Improving Upon the generalized c-mu rule: a Whittle approach
Zhouzi Li, Keerthana Gurushankar, Mor Harchol-Balter, Alan Scheller-Wolf
TL;DR
This work revisits the TVHC scheduling problem where holding costs grow with job age, a setting where the classic generalized $c\mu$ rule is not universally optimal. The authors translate the problem into a discounted Restless Multi-Armed Bandit with a finite number of arms and derive a novel Whittle-index policy that accounts for arrivals via a threshold-based guess. They prove indexability and obtain a closed-form Whittle index: $W_i(t)=\mu_i \mathbb{E}[c_i(t+X)]$, with $X\sim\mathrm{Exp}(\mu_i-\lambda_i)$, and show that the index converges to the known static case when $\lambda_i=0$, aligning with prior Whittle-type results. Simulations demonstrate the policy consistently outperforms existing heuristics across diverse cost functions and system loads, while also recognizing diffusion-limit optimality and limitations in general optimality.
Abstract
Scheduling a stream of jobs whose holding cost changes over time is a classic and practical problem. Specifically, each job is associated with a holding cost (penalty), where a job's instantaneous holding cost is some increasing function of its class and current age (the time it has spent in the system since its arrival). The goal is to schedule the jobs to minimize the time-average total holding cost across all jobs. The seminal paper on this problem, by Van Mieghem in 1995, introduced the generalized c-mu rule for scheduling jobs. Since then, this problem has attracted significant interest but remains challenging due to the absence of a finite-dimensional state space formulation. Consequently, subsequent works focus on more tractable versions of this problem.
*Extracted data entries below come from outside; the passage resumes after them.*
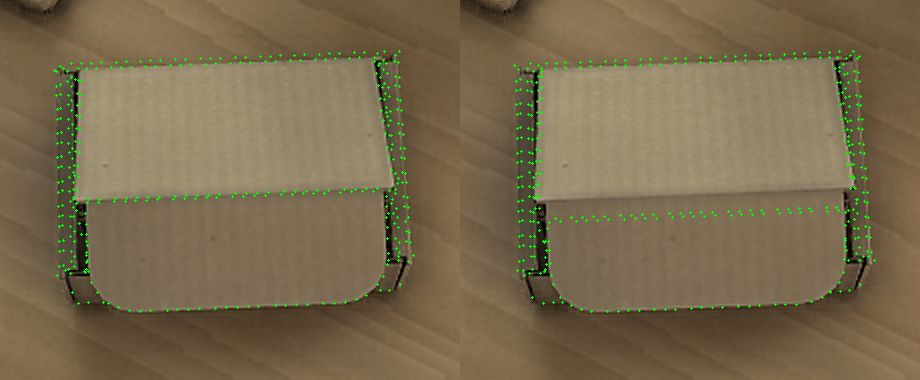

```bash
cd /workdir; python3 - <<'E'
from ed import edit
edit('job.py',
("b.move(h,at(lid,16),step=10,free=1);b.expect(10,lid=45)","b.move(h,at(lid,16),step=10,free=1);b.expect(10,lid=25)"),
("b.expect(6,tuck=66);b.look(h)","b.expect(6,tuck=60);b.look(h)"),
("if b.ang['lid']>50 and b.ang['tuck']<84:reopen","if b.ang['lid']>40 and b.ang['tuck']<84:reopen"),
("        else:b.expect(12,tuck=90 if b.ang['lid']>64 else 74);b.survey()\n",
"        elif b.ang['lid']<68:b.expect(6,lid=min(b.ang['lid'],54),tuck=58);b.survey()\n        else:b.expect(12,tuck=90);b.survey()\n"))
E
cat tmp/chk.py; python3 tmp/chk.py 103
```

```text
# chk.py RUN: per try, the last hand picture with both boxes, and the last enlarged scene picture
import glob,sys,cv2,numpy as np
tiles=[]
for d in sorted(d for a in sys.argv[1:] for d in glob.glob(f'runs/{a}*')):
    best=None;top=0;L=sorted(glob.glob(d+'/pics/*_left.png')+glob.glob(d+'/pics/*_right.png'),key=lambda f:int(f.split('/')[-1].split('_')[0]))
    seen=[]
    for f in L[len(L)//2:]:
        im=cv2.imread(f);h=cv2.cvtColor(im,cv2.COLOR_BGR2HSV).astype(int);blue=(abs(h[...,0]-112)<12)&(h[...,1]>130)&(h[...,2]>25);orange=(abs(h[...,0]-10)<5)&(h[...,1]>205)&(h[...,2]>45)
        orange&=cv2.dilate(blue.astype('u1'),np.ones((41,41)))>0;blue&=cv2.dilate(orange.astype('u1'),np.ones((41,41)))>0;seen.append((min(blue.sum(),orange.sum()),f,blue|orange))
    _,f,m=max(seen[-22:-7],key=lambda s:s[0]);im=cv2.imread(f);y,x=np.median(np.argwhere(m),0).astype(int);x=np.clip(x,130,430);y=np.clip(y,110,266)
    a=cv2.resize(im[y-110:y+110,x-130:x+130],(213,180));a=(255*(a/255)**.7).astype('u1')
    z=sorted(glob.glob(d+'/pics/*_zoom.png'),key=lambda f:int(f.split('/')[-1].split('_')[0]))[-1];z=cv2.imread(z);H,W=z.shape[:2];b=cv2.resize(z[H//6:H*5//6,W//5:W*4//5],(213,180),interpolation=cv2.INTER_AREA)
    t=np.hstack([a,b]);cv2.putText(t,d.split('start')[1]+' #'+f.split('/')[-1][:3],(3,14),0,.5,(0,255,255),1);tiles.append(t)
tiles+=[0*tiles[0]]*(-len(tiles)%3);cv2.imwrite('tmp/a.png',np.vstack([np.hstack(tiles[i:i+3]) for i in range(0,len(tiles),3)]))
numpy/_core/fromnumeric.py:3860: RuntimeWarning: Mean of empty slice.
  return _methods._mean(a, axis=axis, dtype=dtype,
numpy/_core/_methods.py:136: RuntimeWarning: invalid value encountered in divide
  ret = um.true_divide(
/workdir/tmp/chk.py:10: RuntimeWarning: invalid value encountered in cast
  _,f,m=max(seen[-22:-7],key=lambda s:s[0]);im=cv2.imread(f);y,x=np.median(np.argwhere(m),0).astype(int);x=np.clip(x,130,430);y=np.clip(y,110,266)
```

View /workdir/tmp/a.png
This paper returns to the original problem, deriving a heuristic that empirically improves upon the generalized c-mu rule and all existing heuristics. Our approach is to first translate the holding cost minimization problem to a novel Restless Multi-Armed Bandit (R-MAB) problem with a finite number of arms. Based on our R-MAB, we derive a novel Whittle Index policy, which is both elegant and intuitive.